Was denkst du über den Boom von “Minimal” besonders in Deutschland?
Wie bei allen Richtungen gibt es Gutes und Schlechtes. Ich denke nicht das es etwas besonders Neues gibt, als das was Robert Hood mit „Minimal Nation“ 1994 bestens gemacht hat! Es gibt einige richtig gute Platten, die momentan erscheinen und ich benutze eine Menge, obwohl ich persönlich nur dies nicht die ganze Nacht im Club hören könnte, weil ich glaube das ein ziemlich großer Wechsel im Energielevel nötig ist.
Welche kommenden Releases sind geplant und was sind deine anderen Pläne (Antination usw.) für die Zukunft?
Im Augenblick nehme ich mein viertes Album auf, welches ich hoffentlich bald vollständig fertig stelle, wenn ich die Zeit dazu habe! Ich arbeite außerdem etwas an Musik mit Luke Slater, was interessant für mich ist, weil ich seit einiger Zeit mit niemandem im Studio zusammen gearbeitet habe. Ich weiß nicht was mit „Antination“ passieren wird, weil es ein mit Richard erdachtes Projekt war und ich meine, dass jeder andere darin Einbezogene es fortzusetzen schwierig findet.
Es war sehr traurig als wir vom Tod von Richard Polson erfuhren. Vielleicht möchtest du uns noch ein paar Worte über ihn mitteilen?
Es ist sehr schwer für mich etwas über Richard in Worte zu fassen.

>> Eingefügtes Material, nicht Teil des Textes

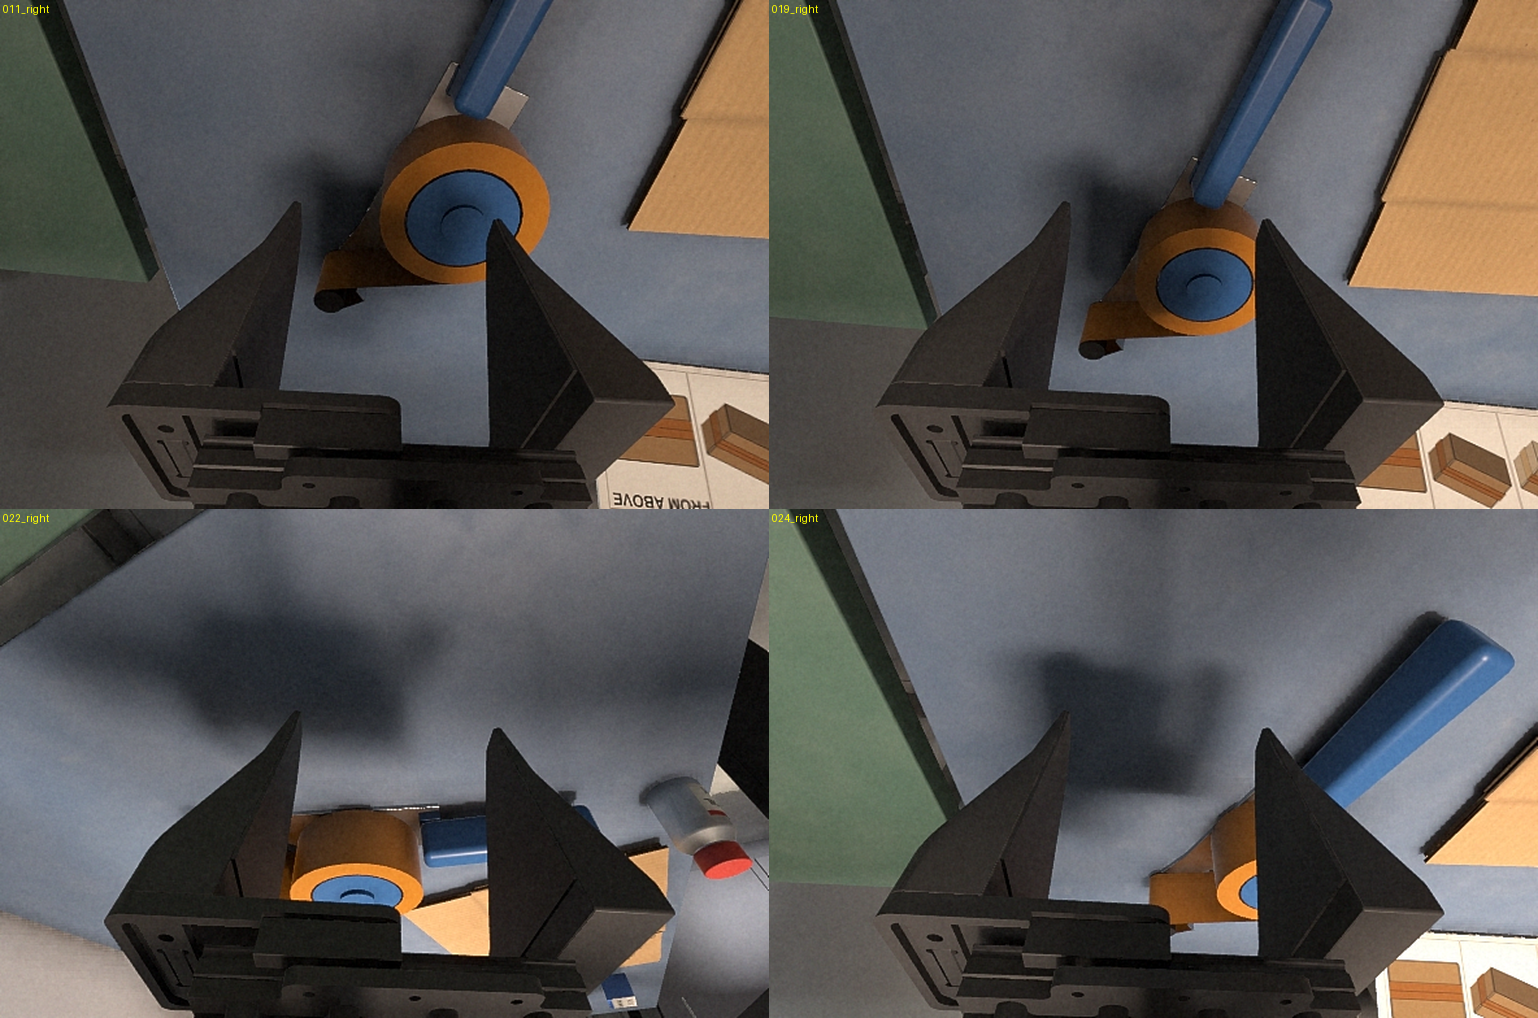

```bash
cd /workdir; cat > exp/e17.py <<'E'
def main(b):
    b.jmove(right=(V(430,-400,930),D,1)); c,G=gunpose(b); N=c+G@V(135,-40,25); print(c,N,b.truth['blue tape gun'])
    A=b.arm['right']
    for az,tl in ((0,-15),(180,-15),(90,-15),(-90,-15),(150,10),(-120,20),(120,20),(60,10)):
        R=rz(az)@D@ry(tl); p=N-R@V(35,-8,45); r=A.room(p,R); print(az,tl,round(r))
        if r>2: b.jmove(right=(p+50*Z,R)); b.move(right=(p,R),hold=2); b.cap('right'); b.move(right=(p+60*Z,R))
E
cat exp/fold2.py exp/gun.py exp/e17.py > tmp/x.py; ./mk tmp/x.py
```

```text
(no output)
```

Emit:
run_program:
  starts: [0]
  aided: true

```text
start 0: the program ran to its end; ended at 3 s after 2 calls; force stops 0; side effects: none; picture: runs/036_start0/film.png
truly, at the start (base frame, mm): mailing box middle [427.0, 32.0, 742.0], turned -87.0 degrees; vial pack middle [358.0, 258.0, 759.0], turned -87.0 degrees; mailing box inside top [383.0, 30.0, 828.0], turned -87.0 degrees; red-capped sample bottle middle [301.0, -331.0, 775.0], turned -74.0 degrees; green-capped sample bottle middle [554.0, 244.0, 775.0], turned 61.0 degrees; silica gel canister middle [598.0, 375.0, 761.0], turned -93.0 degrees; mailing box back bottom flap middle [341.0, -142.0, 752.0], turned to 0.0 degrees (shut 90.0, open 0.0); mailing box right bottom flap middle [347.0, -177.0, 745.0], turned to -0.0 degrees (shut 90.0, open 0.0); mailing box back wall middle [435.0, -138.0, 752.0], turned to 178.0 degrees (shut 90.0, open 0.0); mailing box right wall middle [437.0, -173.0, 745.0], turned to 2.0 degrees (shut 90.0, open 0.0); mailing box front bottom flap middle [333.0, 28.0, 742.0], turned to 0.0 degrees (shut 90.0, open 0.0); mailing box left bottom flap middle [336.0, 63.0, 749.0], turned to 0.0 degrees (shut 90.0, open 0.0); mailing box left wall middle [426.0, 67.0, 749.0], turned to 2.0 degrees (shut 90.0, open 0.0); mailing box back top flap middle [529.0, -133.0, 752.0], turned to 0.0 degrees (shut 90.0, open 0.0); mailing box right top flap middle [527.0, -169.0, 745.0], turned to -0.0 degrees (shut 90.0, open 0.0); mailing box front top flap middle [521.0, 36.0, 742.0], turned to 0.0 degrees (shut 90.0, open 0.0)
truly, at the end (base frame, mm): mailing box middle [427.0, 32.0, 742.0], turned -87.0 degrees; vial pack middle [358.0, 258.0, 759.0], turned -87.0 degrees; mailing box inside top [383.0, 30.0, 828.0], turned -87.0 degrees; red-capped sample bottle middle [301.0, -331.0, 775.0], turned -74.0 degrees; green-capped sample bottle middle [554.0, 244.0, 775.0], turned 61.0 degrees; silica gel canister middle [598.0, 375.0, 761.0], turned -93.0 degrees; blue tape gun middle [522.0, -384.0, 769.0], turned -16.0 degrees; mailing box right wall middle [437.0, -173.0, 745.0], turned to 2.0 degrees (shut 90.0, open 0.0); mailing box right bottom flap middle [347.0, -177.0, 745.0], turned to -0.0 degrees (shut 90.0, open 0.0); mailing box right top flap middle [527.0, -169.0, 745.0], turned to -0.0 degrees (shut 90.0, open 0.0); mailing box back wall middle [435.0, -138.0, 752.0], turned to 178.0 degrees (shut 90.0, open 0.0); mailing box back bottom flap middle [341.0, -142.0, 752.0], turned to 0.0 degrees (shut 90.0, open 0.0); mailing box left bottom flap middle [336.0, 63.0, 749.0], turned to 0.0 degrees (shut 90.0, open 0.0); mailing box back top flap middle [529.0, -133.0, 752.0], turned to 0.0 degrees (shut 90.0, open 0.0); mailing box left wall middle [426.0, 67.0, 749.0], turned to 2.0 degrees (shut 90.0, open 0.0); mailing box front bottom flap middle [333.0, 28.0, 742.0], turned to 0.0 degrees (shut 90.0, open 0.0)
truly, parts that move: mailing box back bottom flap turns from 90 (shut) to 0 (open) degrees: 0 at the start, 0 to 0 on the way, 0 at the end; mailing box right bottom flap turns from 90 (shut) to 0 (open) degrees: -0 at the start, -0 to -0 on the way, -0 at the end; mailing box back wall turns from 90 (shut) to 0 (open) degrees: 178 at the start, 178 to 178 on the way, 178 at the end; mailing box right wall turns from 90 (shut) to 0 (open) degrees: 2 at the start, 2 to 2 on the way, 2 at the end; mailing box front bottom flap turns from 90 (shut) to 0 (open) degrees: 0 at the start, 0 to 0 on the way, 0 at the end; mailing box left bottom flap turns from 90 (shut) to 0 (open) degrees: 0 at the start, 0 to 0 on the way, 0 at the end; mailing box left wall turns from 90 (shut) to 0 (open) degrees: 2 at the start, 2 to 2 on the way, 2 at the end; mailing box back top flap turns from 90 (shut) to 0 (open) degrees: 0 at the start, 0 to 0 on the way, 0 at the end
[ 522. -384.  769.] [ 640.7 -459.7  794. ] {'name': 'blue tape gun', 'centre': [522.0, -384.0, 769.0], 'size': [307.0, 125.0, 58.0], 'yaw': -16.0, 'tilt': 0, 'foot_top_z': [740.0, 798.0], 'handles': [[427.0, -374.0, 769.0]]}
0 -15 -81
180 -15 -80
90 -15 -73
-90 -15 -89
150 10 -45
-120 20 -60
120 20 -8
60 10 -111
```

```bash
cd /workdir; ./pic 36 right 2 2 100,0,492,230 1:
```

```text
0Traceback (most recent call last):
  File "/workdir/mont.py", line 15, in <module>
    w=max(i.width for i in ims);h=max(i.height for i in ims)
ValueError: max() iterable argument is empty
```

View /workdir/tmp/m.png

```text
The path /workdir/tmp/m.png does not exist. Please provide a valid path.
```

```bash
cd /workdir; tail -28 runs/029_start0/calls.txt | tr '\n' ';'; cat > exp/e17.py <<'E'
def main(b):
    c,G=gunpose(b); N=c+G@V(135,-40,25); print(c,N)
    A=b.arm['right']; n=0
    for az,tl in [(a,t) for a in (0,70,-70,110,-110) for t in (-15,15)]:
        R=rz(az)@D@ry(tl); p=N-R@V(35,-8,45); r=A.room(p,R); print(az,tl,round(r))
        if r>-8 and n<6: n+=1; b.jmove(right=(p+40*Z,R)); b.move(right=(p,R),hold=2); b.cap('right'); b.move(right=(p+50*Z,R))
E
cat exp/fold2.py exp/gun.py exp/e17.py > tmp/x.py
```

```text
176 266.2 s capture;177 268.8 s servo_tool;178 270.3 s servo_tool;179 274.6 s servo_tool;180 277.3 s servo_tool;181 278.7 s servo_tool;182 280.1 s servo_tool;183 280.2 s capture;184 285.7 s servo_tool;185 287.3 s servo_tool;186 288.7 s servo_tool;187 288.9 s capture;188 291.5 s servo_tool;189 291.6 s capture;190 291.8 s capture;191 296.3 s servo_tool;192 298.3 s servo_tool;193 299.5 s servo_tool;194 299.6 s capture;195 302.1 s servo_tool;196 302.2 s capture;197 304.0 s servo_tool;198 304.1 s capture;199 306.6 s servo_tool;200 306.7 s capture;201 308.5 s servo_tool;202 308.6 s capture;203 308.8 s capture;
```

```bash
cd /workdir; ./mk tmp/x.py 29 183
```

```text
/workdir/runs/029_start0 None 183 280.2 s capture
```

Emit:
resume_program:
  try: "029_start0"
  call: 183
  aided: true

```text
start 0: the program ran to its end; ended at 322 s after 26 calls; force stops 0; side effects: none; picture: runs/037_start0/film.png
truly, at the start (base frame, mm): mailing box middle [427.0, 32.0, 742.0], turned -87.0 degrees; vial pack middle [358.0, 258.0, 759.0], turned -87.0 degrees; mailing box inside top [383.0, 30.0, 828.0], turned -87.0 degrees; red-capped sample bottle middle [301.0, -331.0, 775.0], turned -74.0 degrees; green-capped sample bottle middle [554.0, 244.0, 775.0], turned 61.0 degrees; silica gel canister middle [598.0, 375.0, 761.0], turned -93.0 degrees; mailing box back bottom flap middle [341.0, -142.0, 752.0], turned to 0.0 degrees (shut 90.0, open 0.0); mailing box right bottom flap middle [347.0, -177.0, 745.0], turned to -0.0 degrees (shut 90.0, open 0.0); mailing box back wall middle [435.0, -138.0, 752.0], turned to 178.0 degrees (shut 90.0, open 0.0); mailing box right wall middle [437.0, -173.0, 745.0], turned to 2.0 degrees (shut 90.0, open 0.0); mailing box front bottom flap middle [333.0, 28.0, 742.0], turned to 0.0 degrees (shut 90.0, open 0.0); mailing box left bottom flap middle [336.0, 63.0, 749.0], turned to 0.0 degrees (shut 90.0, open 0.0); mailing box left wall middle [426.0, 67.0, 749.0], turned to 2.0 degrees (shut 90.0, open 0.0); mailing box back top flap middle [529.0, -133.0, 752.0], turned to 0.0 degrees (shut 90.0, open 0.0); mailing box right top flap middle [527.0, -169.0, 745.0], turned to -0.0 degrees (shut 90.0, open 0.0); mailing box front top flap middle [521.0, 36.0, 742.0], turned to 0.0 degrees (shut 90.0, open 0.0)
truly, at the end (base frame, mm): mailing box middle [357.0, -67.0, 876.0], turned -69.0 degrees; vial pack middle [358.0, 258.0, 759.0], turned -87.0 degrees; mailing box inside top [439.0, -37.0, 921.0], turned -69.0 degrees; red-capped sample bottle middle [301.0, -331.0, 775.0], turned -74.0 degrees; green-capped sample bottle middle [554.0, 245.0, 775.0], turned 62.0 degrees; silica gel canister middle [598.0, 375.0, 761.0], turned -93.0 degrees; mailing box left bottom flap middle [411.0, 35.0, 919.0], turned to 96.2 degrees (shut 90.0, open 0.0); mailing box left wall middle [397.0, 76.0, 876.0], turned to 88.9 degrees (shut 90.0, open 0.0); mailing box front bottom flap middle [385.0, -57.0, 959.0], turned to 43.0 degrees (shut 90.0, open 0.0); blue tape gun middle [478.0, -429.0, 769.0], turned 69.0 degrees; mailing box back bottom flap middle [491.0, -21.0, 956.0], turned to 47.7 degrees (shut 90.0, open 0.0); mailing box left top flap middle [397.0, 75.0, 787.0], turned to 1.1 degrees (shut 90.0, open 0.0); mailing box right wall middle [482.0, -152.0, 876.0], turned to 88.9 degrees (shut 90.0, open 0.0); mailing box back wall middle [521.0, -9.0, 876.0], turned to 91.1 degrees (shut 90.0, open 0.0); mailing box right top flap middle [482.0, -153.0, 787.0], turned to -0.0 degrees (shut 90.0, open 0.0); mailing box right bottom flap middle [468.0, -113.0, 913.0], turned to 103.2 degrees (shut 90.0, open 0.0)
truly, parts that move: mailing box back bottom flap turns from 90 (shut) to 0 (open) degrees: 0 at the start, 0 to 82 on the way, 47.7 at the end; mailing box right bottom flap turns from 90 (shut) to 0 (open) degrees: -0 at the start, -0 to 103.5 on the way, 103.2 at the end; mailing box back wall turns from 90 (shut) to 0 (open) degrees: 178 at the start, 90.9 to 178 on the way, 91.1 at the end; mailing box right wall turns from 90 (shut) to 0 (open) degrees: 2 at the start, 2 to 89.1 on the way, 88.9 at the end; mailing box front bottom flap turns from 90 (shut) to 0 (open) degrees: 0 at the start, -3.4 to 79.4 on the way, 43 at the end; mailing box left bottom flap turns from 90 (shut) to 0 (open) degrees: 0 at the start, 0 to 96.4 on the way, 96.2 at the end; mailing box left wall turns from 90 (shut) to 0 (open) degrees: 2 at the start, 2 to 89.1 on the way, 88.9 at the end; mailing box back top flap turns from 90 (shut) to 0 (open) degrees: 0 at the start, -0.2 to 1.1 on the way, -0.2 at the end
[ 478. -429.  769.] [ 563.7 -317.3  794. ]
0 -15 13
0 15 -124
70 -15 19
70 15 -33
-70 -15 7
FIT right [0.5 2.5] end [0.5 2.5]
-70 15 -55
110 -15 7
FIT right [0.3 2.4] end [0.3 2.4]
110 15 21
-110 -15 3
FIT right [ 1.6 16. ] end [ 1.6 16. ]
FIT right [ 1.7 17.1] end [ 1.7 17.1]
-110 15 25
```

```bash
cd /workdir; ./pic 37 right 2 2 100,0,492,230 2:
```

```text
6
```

Er war mein bester Freund und sein Ableben hat ein riesiges Loch in meinem und dem Leben vieler anderer Leute hinterlassen. Wir lernten uns vor fast 20 Jahren kennen und in dieser Zeit gab es so viele Geschichten, dass ich ein Buch schreiben könnte. Unsere Freundschaft und Begeisterung für Musik lies uns zusammen ein kleines Studio einrichten, um zu sehen ob wir unsere Ideen auf Vinyl umsetzen könnten. Schließlich starteten wir 1995 Blueprint Records als Medium für unsere Zusammenarbeit. Er hatte stets seine eigene Einstellung zur Musik und bevorzugte hinter den Kulissen zu bleiben, wo er sich auf das konzentrierte was für ihn wichtig war. Er duldete keinen Quatsch und war ein wirklich einmaliger und sorgfältiger Mensch, der immer in meinen Gedanken bleibt. Richard wird von jedem der ihn kannte sehr vermisst und ich finde es sehr schwer mir ein Leben ohne ihn vorzustellen.